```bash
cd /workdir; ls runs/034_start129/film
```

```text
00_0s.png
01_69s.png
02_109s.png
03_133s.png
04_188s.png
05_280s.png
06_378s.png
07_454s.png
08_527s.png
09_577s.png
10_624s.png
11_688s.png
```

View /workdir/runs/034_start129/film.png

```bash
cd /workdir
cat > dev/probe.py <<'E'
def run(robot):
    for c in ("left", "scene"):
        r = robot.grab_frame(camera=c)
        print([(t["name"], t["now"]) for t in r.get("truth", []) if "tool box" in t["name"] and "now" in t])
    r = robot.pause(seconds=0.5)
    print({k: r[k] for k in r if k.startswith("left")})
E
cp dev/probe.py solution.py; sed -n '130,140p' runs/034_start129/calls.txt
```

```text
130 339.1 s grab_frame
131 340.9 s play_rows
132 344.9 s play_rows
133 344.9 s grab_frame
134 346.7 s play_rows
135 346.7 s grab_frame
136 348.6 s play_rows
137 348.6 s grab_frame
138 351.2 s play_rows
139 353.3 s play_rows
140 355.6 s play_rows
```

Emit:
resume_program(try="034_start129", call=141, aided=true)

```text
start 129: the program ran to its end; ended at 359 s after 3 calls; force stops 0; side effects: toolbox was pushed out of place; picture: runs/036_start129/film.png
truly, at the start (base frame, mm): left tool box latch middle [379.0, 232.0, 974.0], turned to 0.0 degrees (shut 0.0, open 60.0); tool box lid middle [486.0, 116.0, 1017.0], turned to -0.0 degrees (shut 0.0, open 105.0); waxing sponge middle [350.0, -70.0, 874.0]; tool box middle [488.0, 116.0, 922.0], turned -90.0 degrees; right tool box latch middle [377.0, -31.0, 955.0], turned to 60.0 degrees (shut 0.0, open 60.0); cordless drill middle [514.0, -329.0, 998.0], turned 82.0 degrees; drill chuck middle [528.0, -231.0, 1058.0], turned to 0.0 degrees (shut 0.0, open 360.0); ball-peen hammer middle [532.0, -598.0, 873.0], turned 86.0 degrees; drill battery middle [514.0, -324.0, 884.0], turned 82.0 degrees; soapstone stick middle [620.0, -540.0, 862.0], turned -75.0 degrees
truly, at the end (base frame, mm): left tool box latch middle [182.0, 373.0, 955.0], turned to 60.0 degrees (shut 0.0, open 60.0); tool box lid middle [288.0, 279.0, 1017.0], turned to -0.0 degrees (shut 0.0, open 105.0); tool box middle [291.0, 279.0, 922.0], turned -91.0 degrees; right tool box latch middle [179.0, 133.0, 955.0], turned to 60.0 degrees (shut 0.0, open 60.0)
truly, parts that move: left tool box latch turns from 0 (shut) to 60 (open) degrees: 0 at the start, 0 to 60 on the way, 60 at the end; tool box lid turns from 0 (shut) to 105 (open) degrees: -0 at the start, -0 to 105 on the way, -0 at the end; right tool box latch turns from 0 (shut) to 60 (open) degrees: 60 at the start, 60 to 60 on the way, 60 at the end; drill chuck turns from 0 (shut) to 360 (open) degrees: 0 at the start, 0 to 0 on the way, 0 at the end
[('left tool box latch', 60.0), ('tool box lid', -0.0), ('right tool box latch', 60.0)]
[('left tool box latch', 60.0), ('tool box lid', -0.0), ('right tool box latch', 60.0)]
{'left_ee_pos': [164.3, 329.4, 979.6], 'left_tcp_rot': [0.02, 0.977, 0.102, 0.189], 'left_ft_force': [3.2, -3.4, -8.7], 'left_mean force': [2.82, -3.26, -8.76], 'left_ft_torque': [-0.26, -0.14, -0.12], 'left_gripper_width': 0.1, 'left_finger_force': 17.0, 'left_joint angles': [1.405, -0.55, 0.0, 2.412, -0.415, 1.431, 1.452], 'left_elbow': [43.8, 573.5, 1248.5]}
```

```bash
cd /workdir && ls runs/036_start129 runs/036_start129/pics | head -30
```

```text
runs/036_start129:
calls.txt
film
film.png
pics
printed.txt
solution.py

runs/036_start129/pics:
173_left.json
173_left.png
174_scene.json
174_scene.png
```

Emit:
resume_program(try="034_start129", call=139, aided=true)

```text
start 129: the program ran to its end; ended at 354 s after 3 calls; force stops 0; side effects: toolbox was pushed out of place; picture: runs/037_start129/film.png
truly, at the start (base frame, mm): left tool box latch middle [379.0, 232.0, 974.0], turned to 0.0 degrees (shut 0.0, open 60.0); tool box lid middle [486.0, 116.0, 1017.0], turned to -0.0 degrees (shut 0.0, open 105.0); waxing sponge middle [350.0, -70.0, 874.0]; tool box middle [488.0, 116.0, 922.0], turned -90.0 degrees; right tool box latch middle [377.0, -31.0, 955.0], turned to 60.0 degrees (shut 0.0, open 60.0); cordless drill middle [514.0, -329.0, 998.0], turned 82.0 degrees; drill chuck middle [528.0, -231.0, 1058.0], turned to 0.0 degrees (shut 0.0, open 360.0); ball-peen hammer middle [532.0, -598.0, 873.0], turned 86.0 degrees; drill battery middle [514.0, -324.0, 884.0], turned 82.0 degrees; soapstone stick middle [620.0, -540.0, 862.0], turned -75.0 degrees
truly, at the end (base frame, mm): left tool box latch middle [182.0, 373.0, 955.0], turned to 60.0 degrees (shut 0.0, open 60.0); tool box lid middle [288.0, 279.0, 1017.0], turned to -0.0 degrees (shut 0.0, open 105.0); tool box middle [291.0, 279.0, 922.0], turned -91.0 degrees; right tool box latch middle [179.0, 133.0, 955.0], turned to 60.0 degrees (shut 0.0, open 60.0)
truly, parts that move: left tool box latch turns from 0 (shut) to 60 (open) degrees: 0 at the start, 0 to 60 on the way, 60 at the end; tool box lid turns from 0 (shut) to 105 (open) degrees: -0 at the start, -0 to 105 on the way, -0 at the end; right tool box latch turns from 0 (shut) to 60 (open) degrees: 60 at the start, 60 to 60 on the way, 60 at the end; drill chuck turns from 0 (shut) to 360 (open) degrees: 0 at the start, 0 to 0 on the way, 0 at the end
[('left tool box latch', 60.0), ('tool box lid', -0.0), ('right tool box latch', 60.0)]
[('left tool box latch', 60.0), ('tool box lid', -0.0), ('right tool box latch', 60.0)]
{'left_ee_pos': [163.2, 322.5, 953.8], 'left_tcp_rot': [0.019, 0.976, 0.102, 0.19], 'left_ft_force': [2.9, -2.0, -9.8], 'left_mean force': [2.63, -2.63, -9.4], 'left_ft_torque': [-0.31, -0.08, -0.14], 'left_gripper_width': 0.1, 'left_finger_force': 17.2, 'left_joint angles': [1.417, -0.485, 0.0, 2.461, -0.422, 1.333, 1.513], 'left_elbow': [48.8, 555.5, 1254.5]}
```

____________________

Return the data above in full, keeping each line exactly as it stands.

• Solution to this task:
```bash
cd /workdir; ls runs/034_start129/film
```

```text
00_0s.png
01_69s.png
02_109s.png
03_133s.png
04_188s.png
05_280s.png
06_378s.png
07_454s.png
08_527s.png
09_577s.png
10_624s.png
11_688s.png
```

View /workdir/runs/034_start129/film.png

```bash
cd /workdir
cat > dev/probe.py <<'E'
def run(robot):
    for c in ("left", "scene"):
        r = robot.grab_frame(camera=c)
        print([(t["name"], t["now"]) for t in r.get("truth", []) if "tool box" in t["name"] and "now" in t])
    r = robot.pause(seconds=0.5)
    print({k: r[k] for k in r if k.startswith("left")})
E
cp dev/probe.py solution.py; sed -n '130,140p' runs/034_start129/calls.txt
```

```text
130 339.1 s grab_frame
131 340.9 s play_rows
132 344.9 s play_rows
133 344.9 s grab_frame
134 346.7 s play_rows
135 346.7 s grab_frame
136 348.6 s play_rows
137 348.6 s grab_frame
138 351.2 s play_rows
139 353.3 s play_rows
140 355.6 s play_rows
```

Emit:
resume_program(try="034_start129", call=141, aided=true)

```text
start 129: the program ran to its end; ended at 359 s after 3 calls; force stops 0; side effects: toolbox was pushed out of place; picture: runs/036_start129/film.png
truly, at the start (base frame, mm): left tool box latch middle [379.0, 232.0, 974.0], turned to 0.0 degrees (shut 0.0, open 60.0); tool box lid middle [486.0, 116.0, 1017.0], turned to -0.0 degrees (shut 0.0, open 105.0); waxing sponge middle [350.0, -70.0, 874.0]; tool box middle [488.0, 116.0, 922.0], turned -90.0 degrees; right tool box latch middle [377.0, -31.0, 955.0], turned to 60.0 degrees (shut 0.0, open 60.0); cordless drill middle [514.0, -329.0, 998.0], turned 82.0 degrees; drill chuck middle [528.0, -231.0, 1058.0], turned to 0.0 degrees (shut 0.0, open 360.0); ball-peen hammer middle [532.0, -598.0, 873.0], turned 86.0 degrees; drill battery middle [514.0, -324.0, 884.0], turned 82.0 degrees; soapstone stick middle [620.0, -540.0, 862.0], turned -75.0 degrees
truly, at the end (base frame, mm): left tool box latch middle [182.0, 373.0, 955.0], turned to 60.0 degrees (shut 0.0, open 60.0); tool box lid middle [288.0, 279.0, 1017.0], turned to -0.0 degrees (shut 0.0, open 105.0); tool box middle [291.0, 279.0, 922.0], turned -91.0 degrees; right tool box latch middle [179.0, 133.0, 955.0], turned to 60.0 degrees (shut 0.0, open 60.0)
truly, parts that move: left tool box latch turns from 0 (shut) to 60 (open) degrees: 0 at the start, 0 to 60 on the way, 60 at the end; tool box lid turns from 0 (shut) to 105 (open) degrees: -0 at the start, -0 to 105 on the way, -0 at the end; right tool box latch turns from 0 (shut) to 60 (open) degrees: 60 at the start, 60 to 60 on the way, 60 at the end; drill chuck turns from 0 (shut) to 360 (open) degrees: 0 at the start, 0 to 0 on the way, 0 at the end
[('left tool box latch', 60.0), ('tool box lid', -0.0), ('right tool box latch', 60.0)]
[('left tool box latch', 60.0), ('tool box lid', -0.0), ('right tool box latch', 60.0)]
{'left_ee_pos': [164.3, 329.4, 979.6], 'left_tcp_rot': [0.02, 0.977, 0.102, 0.189], 'left_ft_force': [3.2, -3.4, -8.7], 'left_mean force': [2.82, -3.26, -8.76], 'left_ft_torque': [-0.26, -0.14, -0.12], 'left_gripper_width': 0.1, 'left_finger_force': 17.0, 'left_joint angles': [1.405, -0.55, 0.0, 2.412, -0.415, 1.431, 1.452], 'left_elbow': [43.8, 573.5, 1248.5]}
```

```bash
cd /workdir && ls runs/036_start129 runs/036_start129/pics | head -30
```

```text
runs/036_start129:
calls.txt
film
film.png
pics
printed.txt
solution.py

runs/036_start129/pics:
173_left.json
173_left.png
174_scene.json
174_scene.png
```

Emit:
resume_program(try="034_start129", call=139, aided=true)

```text
start 129: the program ran to its end; ended at 354 s after 3 calls; force stops 0; side effects: toolbox was pushed out of place; picture: runs/037_start129/film.png
truly, at the start (base frame, mm): left tool box latch middle [379.0, 232.0, 974.0], turned to 0.0 degrees (shut 0.0, open 60.0); tool box lid middle [486.0, 116.0, 1017.0], turned to -0.0 degrees (shut 0.0, open 105.0); waxing sponge middle [350.0, -70.0, 874.0]; tool box middle [488.0, 116.0, 922.0], turned -90.0 degrees; right tool box latch middle [377.0, -31.0, 955.0], turned to 60.0 degrees (shut 0.0, open 60.0); cordless drill middle [514.0, -329.0, 998.0], turned 82.0 degrees; drill chuck middle [528.0, -231.0, 1058.0], turned to 0.0 degrees (shut 0.0, open 360.0); ball-peen hammer middle [532.0, -598.0, 873.0], turned 86.0 degrees; drill battery middle [514.0, -324.0, 884.0], turned 82.0 degrees; soapstone stick middle [620.0, -540.0, 862.0], turned -75.0 degrees
truly, at the end (base frame, mm): left tool box latch middle [182.0, 373.0, 955.0], turned to 60.0 degrees (shut 0.0, open 60.0); tool box lid middle [288.0, 279.0, 1017.0], turned to -0.0 degrees (shut 0.0, open 105.0); tool box middle [291.0, 279.0, 922.0], turned -91.0 degrees; right tool box latch middle [179.0, 133.0, 955.0], turned to 60.0 degrees (shut 0.0, open 60.0)
truly, parts that move: left tool box latch turns from 0 (shut) to 60 (open) degrees: 0 at the start, 0 to 60 on the way, 60 at the end; tool box lid turns from 0 (shut) to 105 (open) degrees: -0 at the start, -0 to 105 on the way, -0 at the end; right tool box latch turns from 0 (shut) to 60 (open) degrees: 60 at the start, 60 to 60 on the way, 60 at the end; drill chuck turns from 0 (shut) to 360 (open) degrees: 0 at the start, 0 to 0 on the way, 0 at the end
[('left tool box latch', 60.0), ('tool box lid', -0.0), ('right tool box latch', 60.0)]
[('left tool box latch', 60.0), ('tool box lid', -0.0), ('right tool box latch', 60.0)]
{'left_ee_pos': [163.2, 322.5, 953.8], 'left_tcp_rot': [0.019, 0.976, 0.102, 0.19], 'left_ft_force': [2.9, -2.0, -9.8], 'left_mean force': [2.63, -2.63, -9.4], 'left_ft_torque': [-0.31, -0.08, -0.14], 'left_gripper_width': 0.1, 'left_finger_force': 17.2, 'left_joint angles': [1.417, -0.485, 0.0, 2.461, -0.422, 1.333, 1.513], 'left_elbow': [48.8, 555.5, 1254.5]}
```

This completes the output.